Optimism: a feeling or belief that good things will happen in the future
I may be the champion of encouragement, optimism and finding the joy, but really, who can be positive all the time? My life, like yours, has been a messy mix of sorrow, pain, challenges, boredom, anxiety, joys, contentment and excitement. We are all living the full catastrophe. In each of our lives there are long stretches where optimism seems like a fantasy and joy has flown out the window to nest in someone else's tree.
Right now I know of women mourning the death of a husband or a child, parents struggling with troubled children and young adults trying to find meaning in their life. Sixty year old friends have recently lost their jobs and with insufficient income and savings doubt they'll find work to support their family. I know men and women struggling with addiction, anxiety, infertility, and obesity. Friends are facing cancer and all other kinds of health issues, spouses with dementia, and aging parents.
In these situations, wouldn't the logical conclusion be to go to bed and pull the covers up over one's head?
And yet, for the most part, none of us give up. We still get up every morning and keep trying to make things better in any way we can. I'm not saying its easy or fun, but we do keep trying.
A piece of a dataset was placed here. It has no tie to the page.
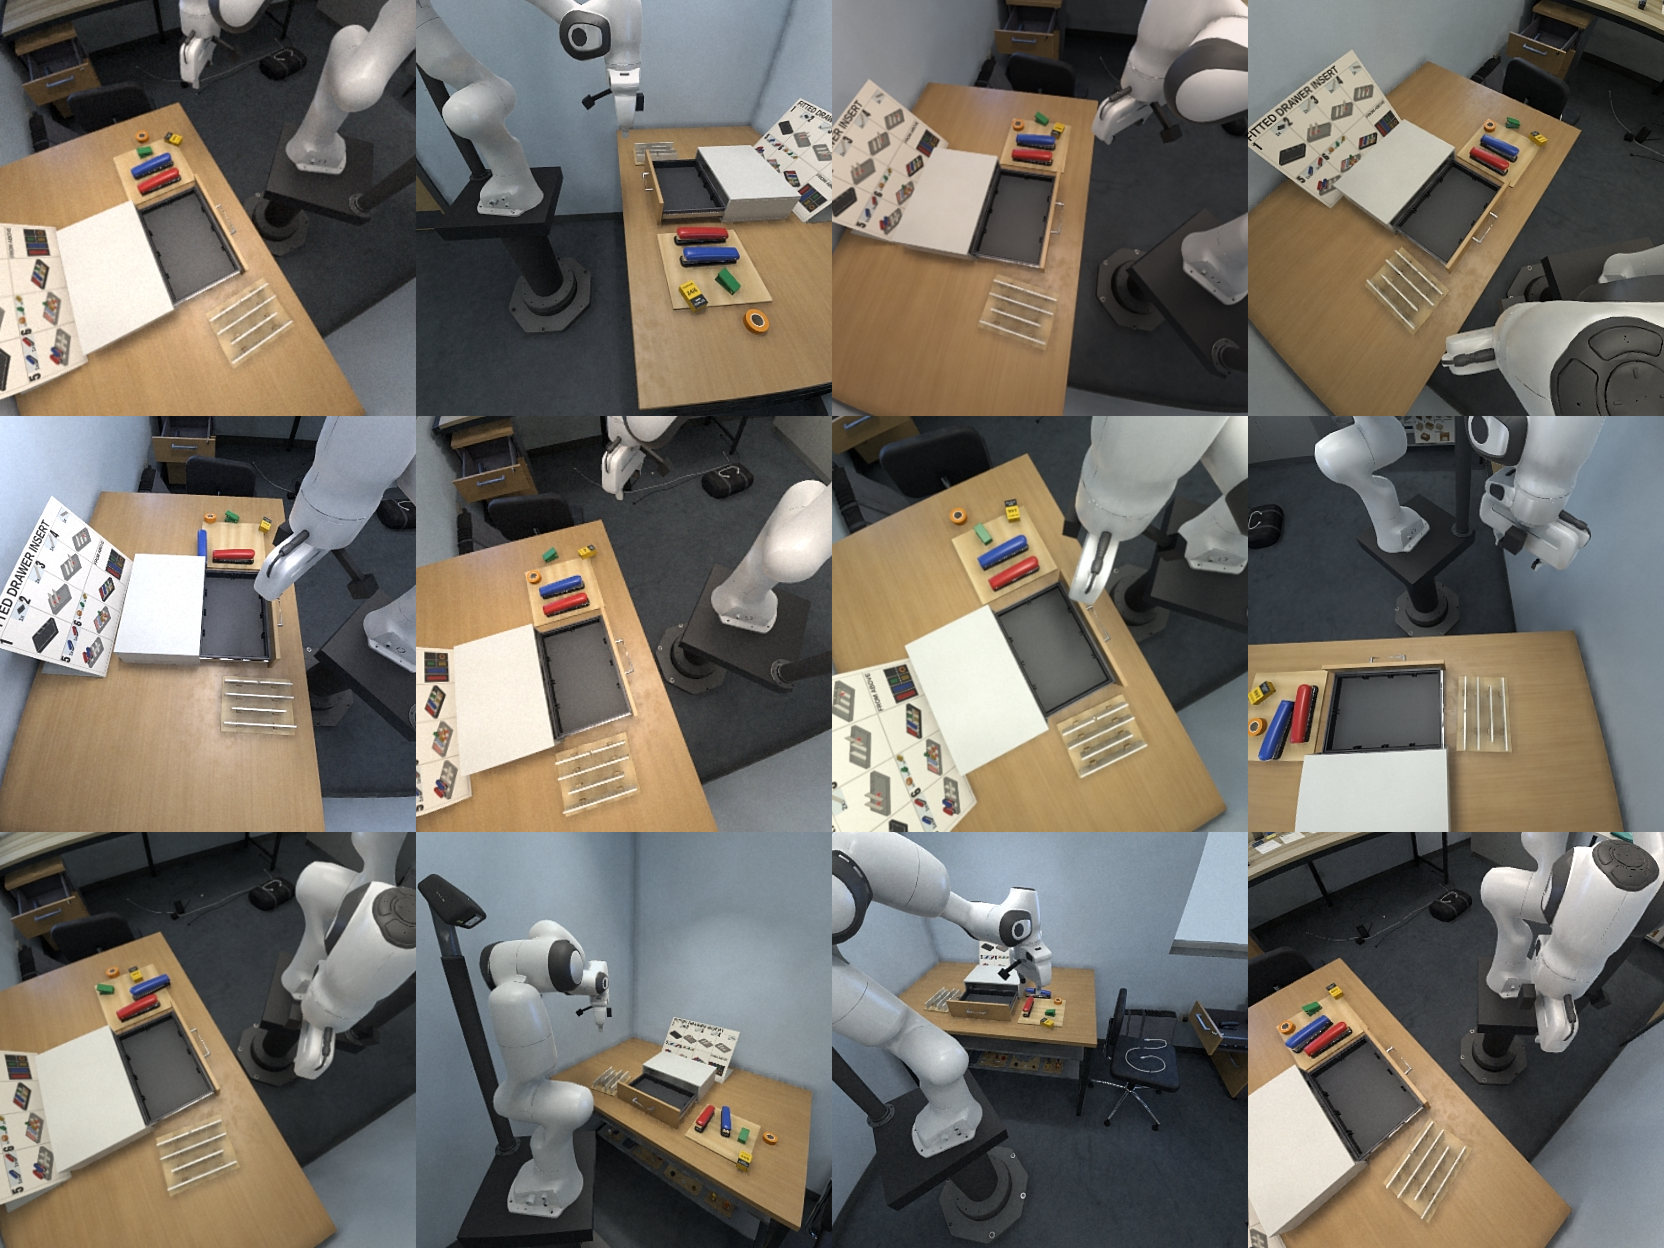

Being an optimist doesn't mean one always believes that good things will happen. I think optimism is big enough and flexible enough to embrace the idea that living optimistically also means that we don't give up when the going gets tough.
Give yourself that. Today you did the best you could with what life has given you. You keep trying. It may not be pretty and you may not succeed but you keep trying every day to live a life that reflects the values that are important to you. Give yourself credit for the courage it requires to get up each morning and face the challenges of your life.